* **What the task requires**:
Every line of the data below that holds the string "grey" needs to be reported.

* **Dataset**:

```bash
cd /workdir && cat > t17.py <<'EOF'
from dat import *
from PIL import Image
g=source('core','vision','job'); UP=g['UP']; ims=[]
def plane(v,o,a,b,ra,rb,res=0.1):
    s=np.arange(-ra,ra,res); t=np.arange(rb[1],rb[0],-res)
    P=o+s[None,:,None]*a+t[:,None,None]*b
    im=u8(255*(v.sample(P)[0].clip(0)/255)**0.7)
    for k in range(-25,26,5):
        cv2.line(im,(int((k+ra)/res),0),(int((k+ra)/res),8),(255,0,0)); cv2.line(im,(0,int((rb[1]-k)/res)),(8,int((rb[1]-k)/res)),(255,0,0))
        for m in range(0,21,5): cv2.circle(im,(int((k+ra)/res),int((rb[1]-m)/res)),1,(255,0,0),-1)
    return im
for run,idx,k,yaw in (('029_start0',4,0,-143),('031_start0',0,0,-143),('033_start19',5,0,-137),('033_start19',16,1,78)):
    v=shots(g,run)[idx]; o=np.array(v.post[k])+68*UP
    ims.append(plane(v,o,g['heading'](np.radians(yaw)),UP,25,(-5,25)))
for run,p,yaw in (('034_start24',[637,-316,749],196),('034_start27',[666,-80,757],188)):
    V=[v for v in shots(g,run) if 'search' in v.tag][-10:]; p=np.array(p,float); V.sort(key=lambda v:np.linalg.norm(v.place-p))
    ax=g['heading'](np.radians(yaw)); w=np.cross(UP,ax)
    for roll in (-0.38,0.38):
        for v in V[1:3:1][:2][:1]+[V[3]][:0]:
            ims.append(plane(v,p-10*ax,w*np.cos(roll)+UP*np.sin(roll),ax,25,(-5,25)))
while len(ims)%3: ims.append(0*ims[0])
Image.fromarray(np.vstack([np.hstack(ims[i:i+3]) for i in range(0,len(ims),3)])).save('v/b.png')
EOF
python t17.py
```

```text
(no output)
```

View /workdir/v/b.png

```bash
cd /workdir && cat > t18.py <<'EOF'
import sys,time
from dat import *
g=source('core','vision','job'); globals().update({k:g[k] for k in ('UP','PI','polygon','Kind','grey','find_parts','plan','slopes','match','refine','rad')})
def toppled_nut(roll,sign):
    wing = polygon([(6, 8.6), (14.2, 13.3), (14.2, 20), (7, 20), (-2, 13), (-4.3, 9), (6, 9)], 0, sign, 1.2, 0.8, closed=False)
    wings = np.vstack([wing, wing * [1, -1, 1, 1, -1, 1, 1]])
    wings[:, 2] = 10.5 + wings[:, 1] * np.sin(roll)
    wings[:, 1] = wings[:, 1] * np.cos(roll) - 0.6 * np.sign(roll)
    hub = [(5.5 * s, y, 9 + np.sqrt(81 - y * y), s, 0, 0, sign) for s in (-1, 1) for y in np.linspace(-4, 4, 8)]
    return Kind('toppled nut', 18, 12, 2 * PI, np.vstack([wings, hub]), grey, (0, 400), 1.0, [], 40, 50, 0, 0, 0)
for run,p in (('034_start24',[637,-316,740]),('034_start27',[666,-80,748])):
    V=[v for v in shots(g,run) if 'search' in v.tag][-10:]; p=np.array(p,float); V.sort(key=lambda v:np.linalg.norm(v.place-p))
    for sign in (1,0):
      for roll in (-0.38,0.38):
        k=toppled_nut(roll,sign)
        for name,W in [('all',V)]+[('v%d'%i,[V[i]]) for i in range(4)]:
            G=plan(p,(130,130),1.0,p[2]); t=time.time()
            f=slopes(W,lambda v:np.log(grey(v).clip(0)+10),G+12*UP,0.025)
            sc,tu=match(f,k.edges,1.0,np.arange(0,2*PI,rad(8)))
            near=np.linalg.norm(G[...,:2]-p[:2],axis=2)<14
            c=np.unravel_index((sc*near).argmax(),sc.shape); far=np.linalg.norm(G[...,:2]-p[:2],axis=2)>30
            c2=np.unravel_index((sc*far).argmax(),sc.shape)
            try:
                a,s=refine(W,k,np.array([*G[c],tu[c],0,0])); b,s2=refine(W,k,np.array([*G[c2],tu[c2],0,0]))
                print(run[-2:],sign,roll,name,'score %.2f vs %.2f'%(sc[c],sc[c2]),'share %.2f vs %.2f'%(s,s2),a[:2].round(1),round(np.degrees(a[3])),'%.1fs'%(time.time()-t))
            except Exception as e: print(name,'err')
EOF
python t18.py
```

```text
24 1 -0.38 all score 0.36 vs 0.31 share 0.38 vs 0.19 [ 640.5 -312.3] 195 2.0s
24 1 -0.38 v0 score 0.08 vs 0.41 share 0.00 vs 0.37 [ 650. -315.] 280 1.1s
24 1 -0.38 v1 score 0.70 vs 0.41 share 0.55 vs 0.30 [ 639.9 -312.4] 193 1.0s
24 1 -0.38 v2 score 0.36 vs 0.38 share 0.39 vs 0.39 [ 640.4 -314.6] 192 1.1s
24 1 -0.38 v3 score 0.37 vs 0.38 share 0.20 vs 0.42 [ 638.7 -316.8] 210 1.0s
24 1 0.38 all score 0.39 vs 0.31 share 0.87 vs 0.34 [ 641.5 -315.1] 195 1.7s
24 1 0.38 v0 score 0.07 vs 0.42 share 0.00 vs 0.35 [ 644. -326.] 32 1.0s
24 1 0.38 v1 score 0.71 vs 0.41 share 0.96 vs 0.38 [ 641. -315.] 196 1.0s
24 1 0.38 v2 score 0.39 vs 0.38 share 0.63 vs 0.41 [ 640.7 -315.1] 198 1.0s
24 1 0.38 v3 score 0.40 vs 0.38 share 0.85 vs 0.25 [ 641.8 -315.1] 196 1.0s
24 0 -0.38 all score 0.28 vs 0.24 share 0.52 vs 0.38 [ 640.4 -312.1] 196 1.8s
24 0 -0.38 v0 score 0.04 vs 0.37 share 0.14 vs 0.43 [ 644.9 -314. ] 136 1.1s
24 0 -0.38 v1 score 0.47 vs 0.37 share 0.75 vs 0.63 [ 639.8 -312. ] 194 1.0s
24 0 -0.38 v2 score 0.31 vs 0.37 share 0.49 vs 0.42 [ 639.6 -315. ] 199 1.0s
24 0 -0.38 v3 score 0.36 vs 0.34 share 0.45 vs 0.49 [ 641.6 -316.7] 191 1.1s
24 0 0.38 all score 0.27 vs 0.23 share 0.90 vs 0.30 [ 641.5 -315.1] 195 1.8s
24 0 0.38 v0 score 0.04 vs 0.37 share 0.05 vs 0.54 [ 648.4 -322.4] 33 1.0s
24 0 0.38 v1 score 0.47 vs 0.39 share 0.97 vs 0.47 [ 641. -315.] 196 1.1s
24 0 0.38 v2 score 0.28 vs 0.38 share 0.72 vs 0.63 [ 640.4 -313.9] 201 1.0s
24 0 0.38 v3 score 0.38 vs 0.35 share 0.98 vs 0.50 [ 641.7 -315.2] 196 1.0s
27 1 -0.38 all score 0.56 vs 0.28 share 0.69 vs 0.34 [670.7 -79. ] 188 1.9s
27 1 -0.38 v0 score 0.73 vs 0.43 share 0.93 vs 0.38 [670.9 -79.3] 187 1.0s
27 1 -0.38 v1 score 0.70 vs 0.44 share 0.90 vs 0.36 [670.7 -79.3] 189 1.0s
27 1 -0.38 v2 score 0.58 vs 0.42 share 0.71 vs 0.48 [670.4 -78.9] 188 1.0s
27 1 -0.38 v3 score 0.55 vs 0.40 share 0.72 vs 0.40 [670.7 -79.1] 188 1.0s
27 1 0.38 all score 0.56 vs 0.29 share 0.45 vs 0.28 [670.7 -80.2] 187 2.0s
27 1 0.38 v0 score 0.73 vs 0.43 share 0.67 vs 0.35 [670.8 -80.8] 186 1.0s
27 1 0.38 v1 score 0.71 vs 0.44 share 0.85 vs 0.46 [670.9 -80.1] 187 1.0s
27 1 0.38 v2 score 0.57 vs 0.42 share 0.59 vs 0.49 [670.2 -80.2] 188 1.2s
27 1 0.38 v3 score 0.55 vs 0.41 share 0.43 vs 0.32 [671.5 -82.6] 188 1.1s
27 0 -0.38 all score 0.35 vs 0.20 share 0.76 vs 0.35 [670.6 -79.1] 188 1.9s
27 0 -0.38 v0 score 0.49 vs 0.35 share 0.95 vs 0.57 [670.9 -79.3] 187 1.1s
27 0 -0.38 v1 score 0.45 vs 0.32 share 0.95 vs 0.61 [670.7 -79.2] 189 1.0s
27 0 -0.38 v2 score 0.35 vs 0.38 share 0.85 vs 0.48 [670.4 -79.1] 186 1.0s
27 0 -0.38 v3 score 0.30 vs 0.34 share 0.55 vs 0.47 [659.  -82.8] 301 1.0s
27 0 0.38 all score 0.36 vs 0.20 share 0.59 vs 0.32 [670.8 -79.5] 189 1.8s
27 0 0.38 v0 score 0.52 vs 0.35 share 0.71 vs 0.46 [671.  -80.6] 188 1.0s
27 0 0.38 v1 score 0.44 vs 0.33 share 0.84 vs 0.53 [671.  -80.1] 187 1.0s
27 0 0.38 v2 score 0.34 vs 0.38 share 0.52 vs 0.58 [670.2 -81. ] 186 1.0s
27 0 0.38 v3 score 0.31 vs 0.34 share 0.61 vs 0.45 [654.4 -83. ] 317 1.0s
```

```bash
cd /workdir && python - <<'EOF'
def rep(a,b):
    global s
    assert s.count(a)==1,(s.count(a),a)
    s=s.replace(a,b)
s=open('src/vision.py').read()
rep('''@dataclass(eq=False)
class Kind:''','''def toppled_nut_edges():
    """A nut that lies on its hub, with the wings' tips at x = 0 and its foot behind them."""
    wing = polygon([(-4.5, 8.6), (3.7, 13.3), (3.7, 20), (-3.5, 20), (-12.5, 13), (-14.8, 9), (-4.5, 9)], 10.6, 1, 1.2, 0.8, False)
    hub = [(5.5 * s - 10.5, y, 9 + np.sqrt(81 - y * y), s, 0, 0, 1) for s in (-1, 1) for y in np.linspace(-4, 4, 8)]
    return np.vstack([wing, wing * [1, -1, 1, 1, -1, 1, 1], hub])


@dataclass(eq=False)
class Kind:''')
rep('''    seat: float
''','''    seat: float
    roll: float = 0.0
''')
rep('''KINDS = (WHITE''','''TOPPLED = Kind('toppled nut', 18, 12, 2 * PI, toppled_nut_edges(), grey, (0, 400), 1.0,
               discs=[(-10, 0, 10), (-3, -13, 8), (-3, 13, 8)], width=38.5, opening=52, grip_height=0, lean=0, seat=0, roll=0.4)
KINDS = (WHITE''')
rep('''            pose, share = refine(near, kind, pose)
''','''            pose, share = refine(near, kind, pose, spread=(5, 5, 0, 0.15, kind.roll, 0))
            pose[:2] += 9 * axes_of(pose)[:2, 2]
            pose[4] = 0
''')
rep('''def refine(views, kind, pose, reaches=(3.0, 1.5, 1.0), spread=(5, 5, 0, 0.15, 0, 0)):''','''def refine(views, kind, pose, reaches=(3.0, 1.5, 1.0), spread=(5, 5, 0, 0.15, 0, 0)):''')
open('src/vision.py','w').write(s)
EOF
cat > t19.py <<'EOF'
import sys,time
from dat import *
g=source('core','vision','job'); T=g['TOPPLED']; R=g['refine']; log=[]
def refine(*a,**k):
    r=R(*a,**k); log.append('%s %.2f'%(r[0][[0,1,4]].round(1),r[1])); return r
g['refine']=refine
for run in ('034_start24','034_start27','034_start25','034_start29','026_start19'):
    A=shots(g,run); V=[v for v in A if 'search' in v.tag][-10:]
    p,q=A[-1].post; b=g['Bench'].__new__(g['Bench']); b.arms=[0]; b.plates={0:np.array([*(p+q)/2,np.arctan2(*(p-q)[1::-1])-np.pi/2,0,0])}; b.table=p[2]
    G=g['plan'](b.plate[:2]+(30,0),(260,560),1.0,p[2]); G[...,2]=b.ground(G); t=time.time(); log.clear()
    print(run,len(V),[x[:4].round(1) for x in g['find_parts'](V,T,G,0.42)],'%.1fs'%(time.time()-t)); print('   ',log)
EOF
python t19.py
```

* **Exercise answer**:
g=source('core','vision','job'); globals().update({k:g[k] for k in ('UP','PI','polygon','Kind','grey','find_parts','plan','slopes','match','refine','rad')})
    return Kind('toppled nut', 18, 12, 2 * PI, np.vstack([wings, hub]), grey, (0, 400), 1.0, [], 40, 50, 0, 0, 0)
            f=slopes(W,lambda v:np.log(grey(v).clip(0)+10),G+12*UP,0.025)
rep('''KINDS = (WHITE''','''TOPPLED = Kind('toppled nut', 18, 12, 2 * PI, toppled_nut_edges(), grey, (0, 400), 1.0,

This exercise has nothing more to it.